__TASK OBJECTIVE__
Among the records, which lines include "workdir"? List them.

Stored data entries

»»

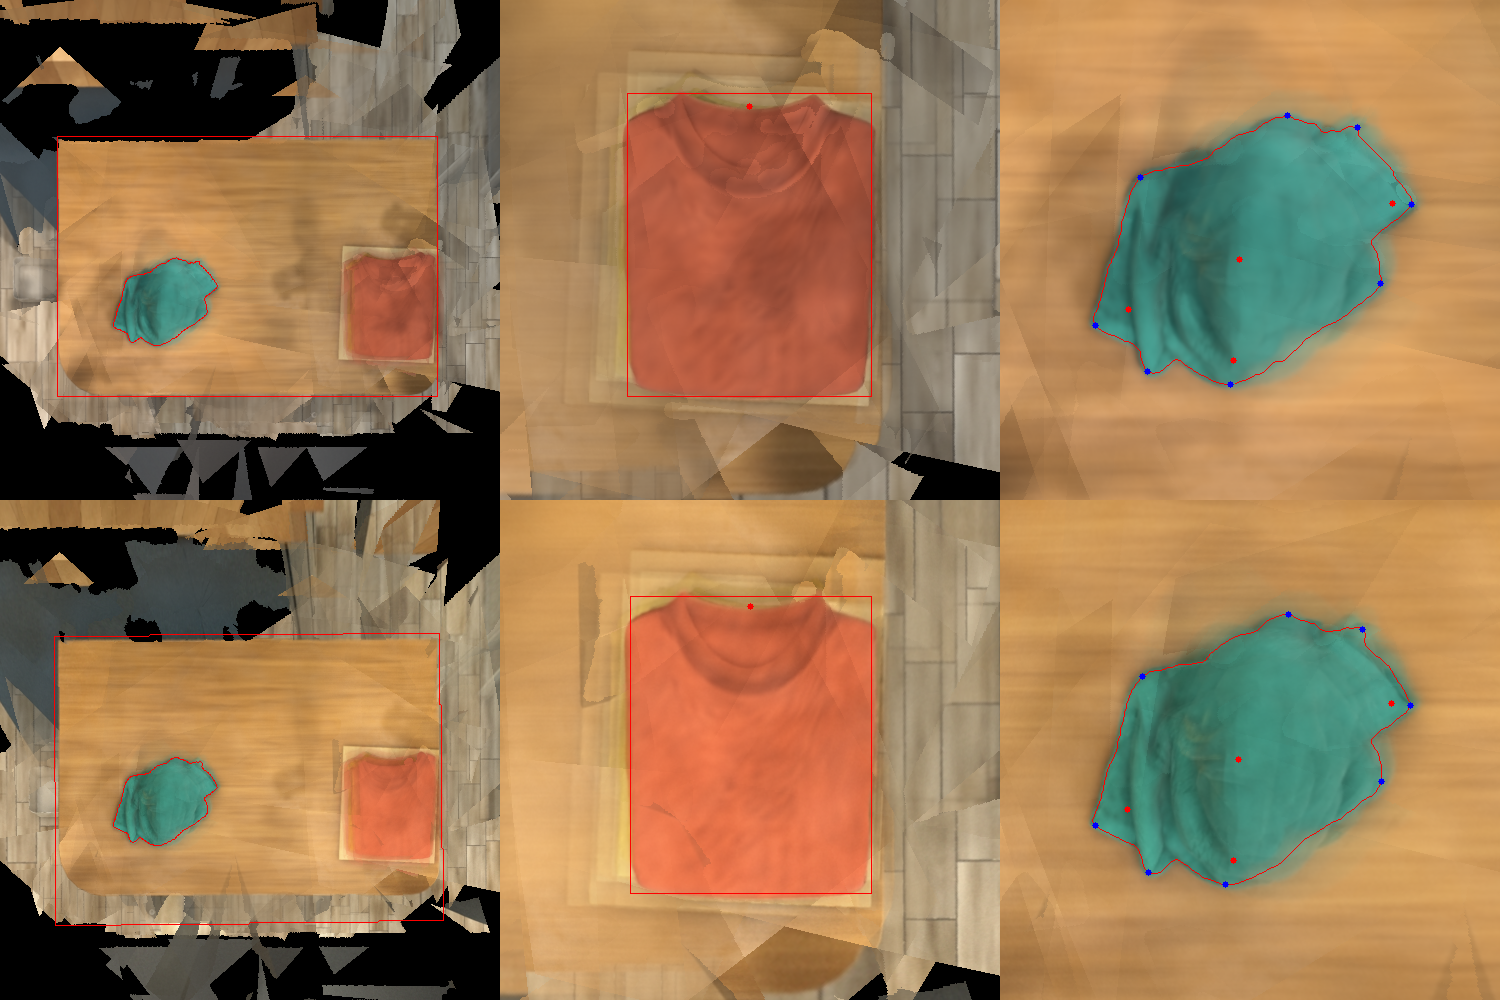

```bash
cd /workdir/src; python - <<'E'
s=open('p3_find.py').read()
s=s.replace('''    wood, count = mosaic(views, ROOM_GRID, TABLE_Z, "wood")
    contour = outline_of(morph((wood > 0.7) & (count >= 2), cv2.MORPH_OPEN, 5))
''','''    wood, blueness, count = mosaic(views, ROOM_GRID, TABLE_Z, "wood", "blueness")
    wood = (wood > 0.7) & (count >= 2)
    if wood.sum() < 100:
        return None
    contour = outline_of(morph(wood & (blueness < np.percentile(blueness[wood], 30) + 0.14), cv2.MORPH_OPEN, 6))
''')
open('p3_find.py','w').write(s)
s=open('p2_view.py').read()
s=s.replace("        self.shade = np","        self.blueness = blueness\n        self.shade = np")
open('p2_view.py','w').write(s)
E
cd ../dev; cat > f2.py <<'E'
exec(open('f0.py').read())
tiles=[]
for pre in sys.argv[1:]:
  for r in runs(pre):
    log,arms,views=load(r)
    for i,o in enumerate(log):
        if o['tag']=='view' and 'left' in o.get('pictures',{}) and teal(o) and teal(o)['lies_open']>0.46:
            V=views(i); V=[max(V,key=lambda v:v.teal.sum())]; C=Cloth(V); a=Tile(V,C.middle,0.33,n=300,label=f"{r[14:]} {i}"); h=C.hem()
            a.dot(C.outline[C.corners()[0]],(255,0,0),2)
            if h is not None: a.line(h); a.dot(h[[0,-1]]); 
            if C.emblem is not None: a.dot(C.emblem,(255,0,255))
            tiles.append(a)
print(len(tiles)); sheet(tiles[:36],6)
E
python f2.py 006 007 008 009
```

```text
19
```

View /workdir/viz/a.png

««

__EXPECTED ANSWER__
cd /workdir/src; python - <<'E'
View /workdir/viz/a.png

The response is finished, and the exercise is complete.